Ao aproximar-se da curva da estrada, nada parece indicar que se está prestes a entrar numa das povoações mais singulares do litoral algarvio. Pequena à escala do turismo de massas, mas ampla naquilo que oferece a quem a visita, esta aldeia guarda memórias de civilizações antigas, sabores que atravessam séculos e paisagens que inspiraram escritores.
Falamos de Cacela Velha, uma aldeia situada no concelho de Vila Real de Santo António, mesmo à beira da Ria Formosa. A povoação, referida em tempos como Qast’alla, foi conquistada pelos árabes no século VIII e só passou para domínio cristão em 1240, permanecendo durante mais de cinco séculos sob jurisdição da antiga Ossónoba, hoje conhecida como Faro. De acordo com o blog Oliraf, terá sido um dos primeiros núcleos urbanos no extremo sudeste do atual território algarvio.
As ruas com nome de poetas
O traçado urbano é reduzido, mas marcado por um detalhe invulgar: as ruas têm nomes de poetas que escreveram sobre Cacela ou nela se inspiraram.

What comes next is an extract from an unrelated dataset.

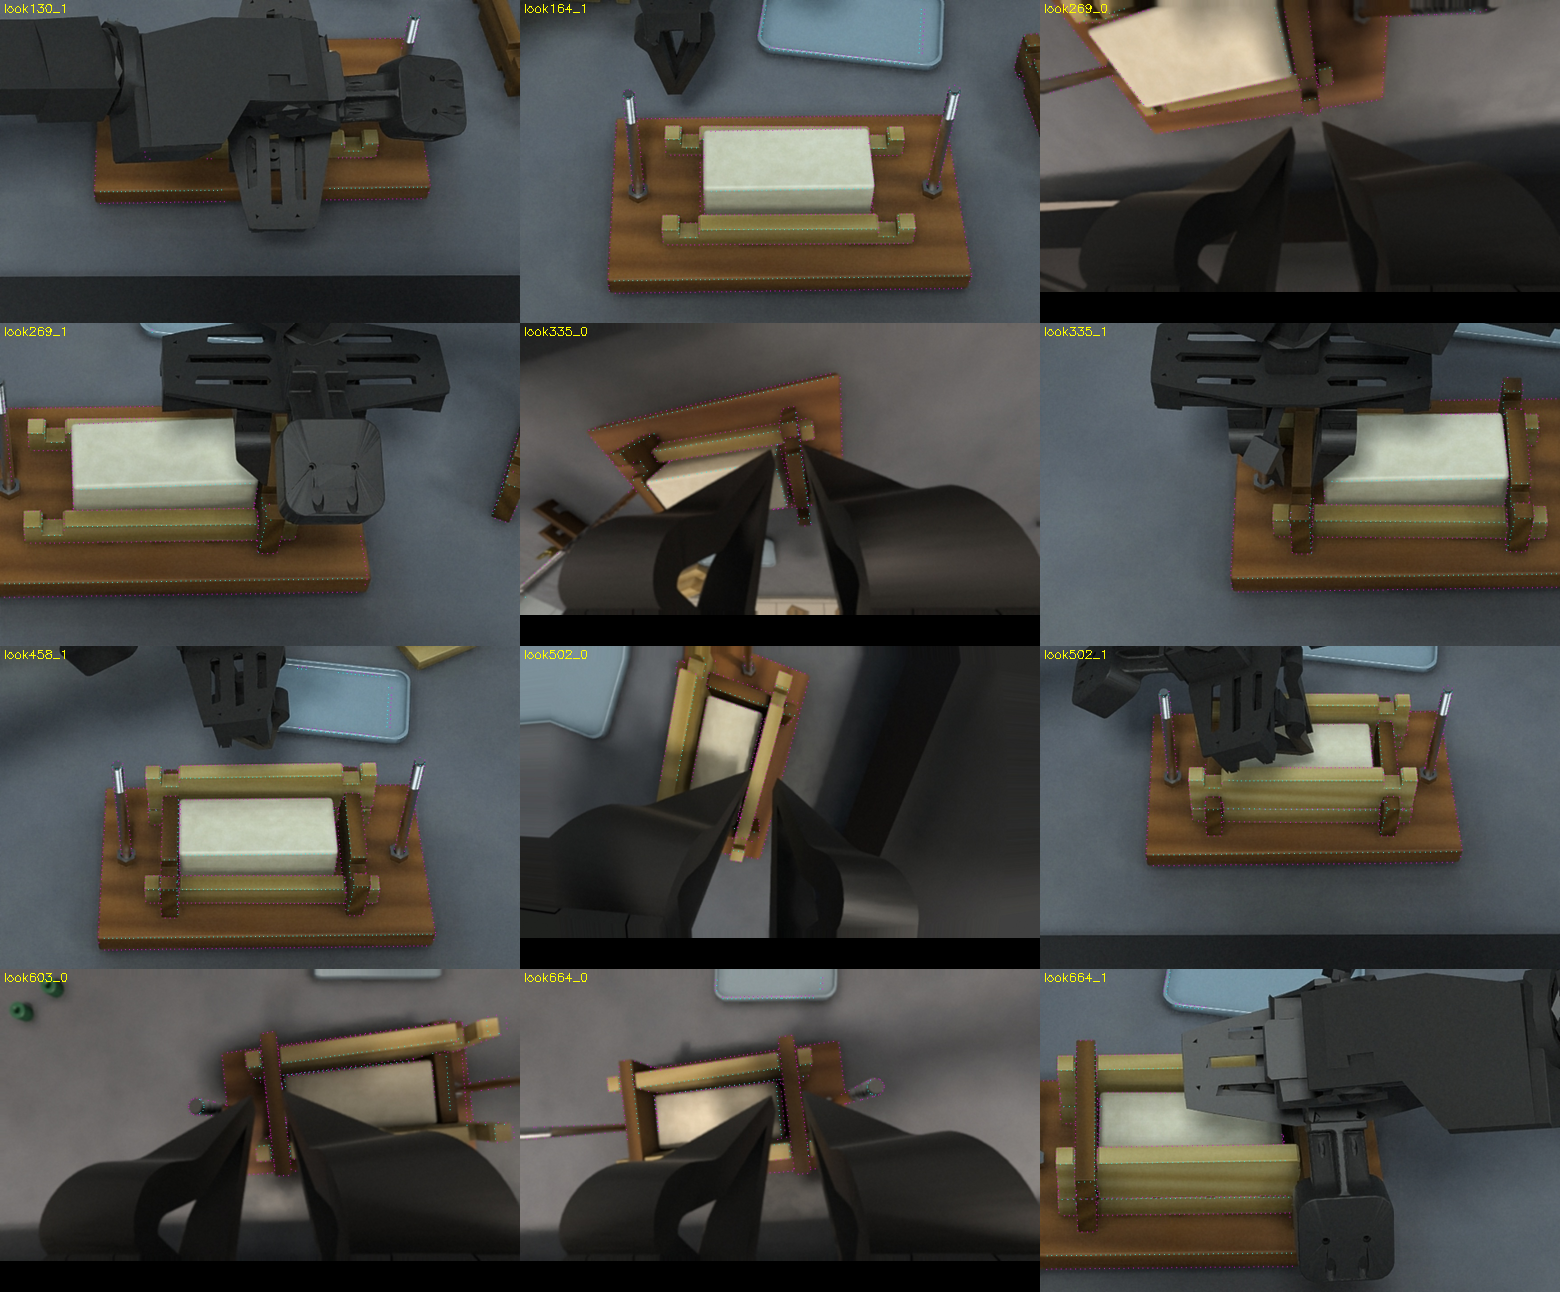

Segundo a mesma fonte, nomes, como Sophia de Mello Breyner Andresen, Eugénio de Andrade e o poeta andalusino Abû al-‘Abdarî, habitam as placas toponímicas da aldeia.
O casario branco, de traço tradicional algarvio, mantém-se inalterado há décadas. A aldeia pode ser percorrida em 15 minutos, mas os visitantes são incentivados a ficar mais tempo.
Conforme refere o Algarve Portugal Tourism, vale a pena demorar-se junto à Igreja Matriz, construída em 1583 e reconstruída após o terramoto de 1755. O seu portal renascentista resiste como um dos poucos elementos originais, obra do mesmo arquiteto da Igreja da Misericórdia de Tavira.
Fortaleza com passado militar
Nas traseiras da igreja ergue-se a Fortaleza de Cacela, edificada em 1770 sobre vestígios de um antigo castelo mouro. Escreve a mesma fonte que a estrutura alberga hoje um posto da Guarda Nacional Republicana e não está acessível ao público.
Ria Formosa à mesa
Apesar da dimensão reduzida, Cacela Velha tornou-se também um destino gastronómico. A Casa da Igreja, situada junto ao adro, é disso exemplo. De acordo com a TimeOut, a abertura do espaço esteve em dúvida no verão de 2023, mas as obras foram concluídas e o serviço retomado. Desde então, as ostras continuam a ser o prato mais procurado. O dono, Patrício Correia, garante que chegam a ser vendidos 120 quilos por dia.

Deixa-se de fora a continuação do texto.